PR Firms: Journalists Are Clients Too

UnknownIf you claim to be in the PR business and do media relations, chances are you’re forgetting your most important clients – the journalists you purport to understand and with whom you’re supposed to maintain relationships. That’s what we’re hearing more of these days, anyway.

We believe that at least on the agency side of this business, you have multiple sets of customers that include the clients who pay you and journalists, the clients you also need to serve to be successful. We’ll leave other roles out of this, as we see how those can so often boil down to “protect the boss to protect your job.” But here, we have learned that on the agency side, it is incumbent upon us to balance the communications needs of our clients with a fast-changing media environment, in order serve the needs of both and achieve a successful outcome for all.

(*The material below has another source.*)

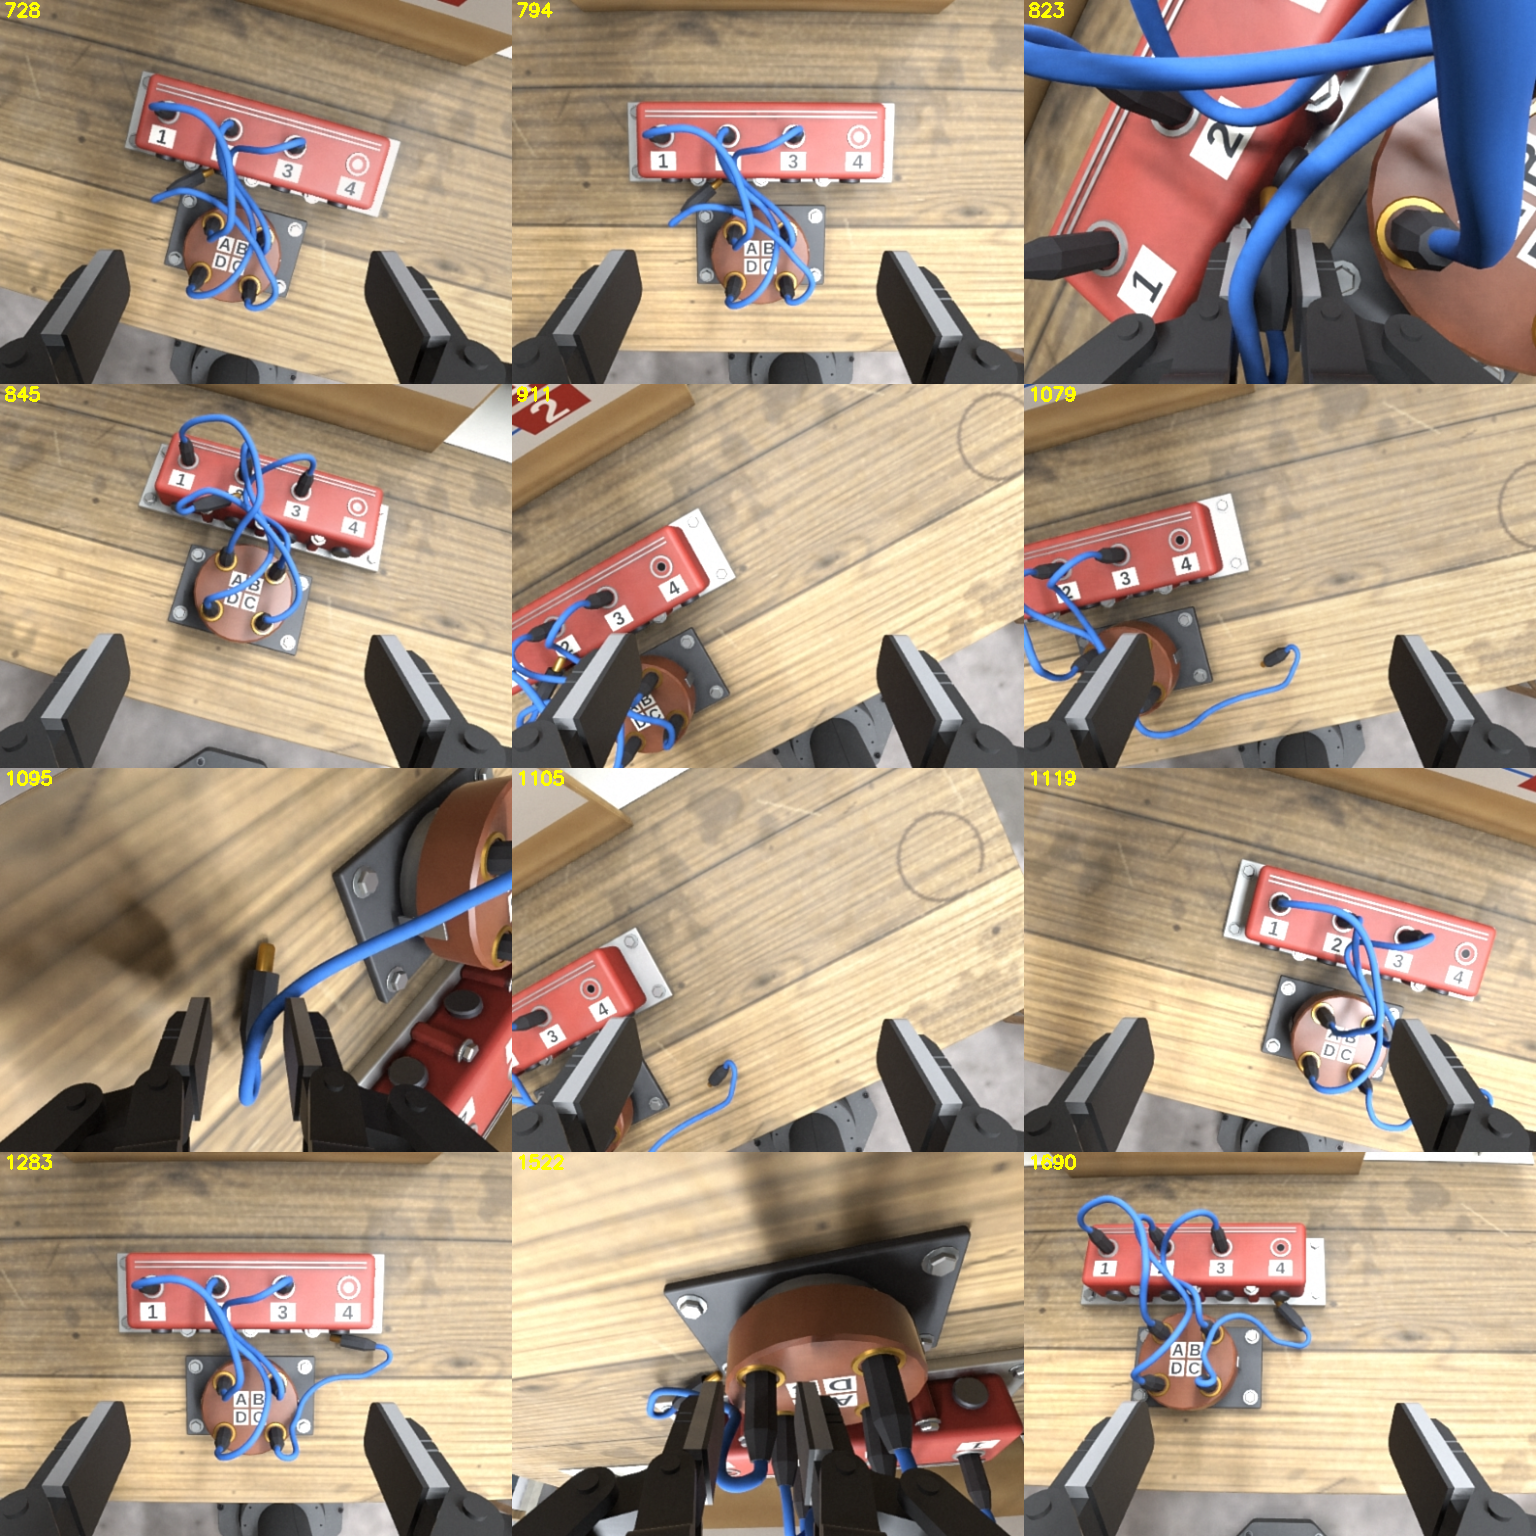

While we must always in the best interest of our paying clients, it has become more imperative than ever to understand and act appropriately based on what’s happening inside continually shrinking and changing news organizations and among their audiences. We must not overload them with pitches that we know won’t fit. We must empathize with what is expected of them on a daily basis in a multi-platform environment. We must listen when they instruct us as to what interests them and fits their strategy to win audience and what doesn’t. We must work within their deadlines and criteria. We must do legwork when it would be helpful to them, especially when they don’t have time and resources and we do. We must respond when asked. If we haven’t worked with an individual journalist before, we must ask them the right questions in an effort to meet their needs. We aren’t gatekeepers, we are conduits and connectors. In other words, it should be like any other sound customer service relationship.

We have a saying in our office that “no one client is more important than our media relationships.” From what we hear in the marketplace, that is a different approach. But from what we hear inside newsrooms, it is appreciated and pays off for us in ways that spreadsheets could never calculate.

We operate in an era when anyone can get a message out to an audience. Essentially, anyone can be a publicist. But the traditional media still, more often that not, holds its rightful place. As the ranks of journalists sadly continue to thin, understanding how they have to work and treating that with the highest level of respect will allow them to be customers we will have the privilege to serve into the future.